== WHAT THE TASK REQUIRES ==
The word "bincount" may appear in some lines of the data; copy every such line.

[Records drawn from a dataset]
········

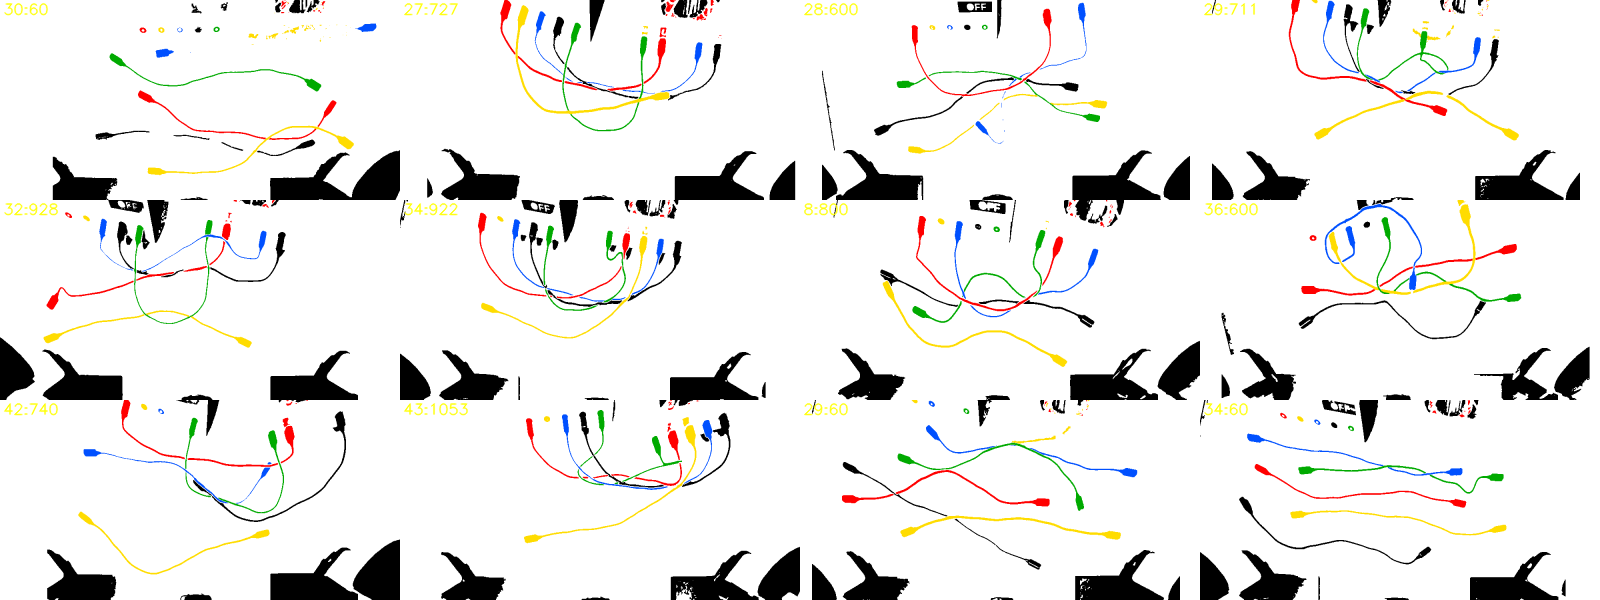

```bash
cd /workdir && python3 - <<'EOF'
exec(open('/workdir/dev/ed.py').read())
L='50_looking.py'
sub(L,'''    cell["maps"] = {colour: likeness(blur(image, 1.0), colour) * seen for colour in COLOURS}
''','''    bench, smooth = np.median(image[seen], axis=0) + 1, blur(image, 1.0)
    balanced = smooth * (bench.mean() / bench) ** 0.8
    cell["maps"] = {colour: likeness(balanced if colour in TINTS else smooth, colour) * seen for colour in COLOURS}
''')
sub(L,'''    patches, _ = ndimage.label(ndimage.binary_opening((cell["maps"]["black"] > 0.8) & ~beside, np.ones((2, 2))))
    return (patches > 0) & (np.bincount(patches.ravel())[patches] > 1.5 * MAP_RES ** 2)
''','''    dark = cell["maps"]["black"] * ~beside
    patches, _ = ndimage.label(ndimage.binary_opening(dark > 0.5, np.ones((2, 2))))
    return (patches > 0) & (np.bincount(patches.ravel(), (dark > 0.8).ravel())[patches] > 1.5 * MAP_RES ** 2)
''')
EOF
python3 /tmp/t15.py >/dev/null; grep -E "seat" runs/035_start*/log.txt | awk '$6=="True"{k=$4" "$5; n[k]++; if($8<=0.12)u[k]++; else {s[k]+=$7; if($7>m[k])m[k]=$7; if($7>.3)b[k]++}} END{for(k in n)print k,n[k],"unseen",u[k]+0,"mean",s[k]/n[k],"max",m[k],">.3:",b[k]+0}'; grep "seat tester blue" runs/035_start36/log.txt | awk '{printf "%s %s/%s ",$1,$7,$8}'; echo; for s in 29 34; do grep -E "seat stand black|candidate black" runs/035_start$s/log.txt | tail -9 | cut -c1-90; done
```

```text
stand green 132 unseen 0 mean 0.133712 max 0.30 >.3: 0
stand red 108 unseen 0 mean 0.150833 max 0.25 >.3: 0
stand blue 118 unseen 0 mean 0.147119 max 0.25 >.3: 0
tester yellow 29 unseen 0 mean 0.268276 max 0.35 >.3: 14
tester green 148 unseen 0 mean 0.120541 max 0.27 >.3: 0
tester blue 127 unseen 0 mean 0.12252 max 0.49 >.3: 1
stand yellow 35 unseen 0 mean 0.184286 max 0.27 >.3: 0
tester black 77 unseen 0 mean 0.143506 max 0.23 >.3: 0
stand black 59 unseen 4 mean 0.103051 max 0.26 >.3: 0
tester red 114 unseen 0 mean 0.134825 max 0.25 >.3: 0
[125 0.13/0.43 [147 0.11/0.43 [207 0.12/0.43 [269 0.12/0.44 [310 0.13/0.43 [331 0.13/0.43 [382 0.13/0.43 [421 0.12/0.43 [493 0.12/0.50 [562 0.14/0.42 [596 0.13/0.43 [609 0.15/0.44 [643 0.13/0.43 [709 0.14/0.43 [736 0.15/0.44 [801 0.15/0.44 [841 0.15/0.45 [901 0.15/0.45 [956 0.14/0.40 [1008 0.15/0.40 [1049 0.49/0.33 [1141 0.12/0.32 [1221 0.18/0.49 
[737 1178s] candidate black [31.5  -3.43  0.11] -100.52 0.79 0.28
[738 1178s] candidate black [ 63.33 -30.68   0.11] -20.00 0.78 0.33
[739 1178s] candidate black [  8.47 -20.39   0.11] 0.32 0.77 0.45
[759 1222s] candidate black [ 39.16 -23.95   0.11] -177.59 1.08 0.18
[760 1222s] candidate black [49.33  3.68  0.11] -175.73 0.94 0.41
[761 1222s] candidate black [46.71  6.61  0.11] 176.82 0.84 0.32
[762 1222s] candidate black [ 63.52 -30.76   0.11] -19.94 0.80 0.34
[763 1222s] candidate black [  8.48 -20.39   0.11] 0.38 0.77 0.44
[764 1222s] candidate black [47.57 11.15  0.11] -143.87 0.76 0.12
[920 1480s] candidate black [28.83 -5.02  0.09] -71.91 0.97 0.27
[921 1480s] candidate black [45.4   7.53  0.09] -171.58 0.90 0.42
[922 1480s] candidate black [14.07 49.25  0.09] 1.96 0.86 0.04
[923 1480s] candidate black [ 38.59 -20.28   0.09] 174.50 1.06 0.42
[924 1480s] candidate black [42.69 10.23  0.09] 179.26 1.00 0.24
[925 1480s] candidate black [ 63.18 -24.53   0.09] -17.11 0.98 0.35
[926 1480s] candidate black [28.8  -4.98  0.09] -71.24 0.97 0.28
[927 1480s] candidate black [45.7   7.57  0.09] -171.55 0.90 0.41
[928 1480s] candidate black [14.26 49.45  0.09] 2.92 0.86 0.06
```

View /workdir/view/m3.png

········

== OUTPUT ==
    return (patches > 0) & (np.bincount(patches.ravel())[patches] > 1.5 * MAP_RES ** 2)
    return (patches > 0) & (np.bincount(patches.ravel(), (dark > 0.8).ravel())[patches] > 1.5 * MAP_RES ** 2)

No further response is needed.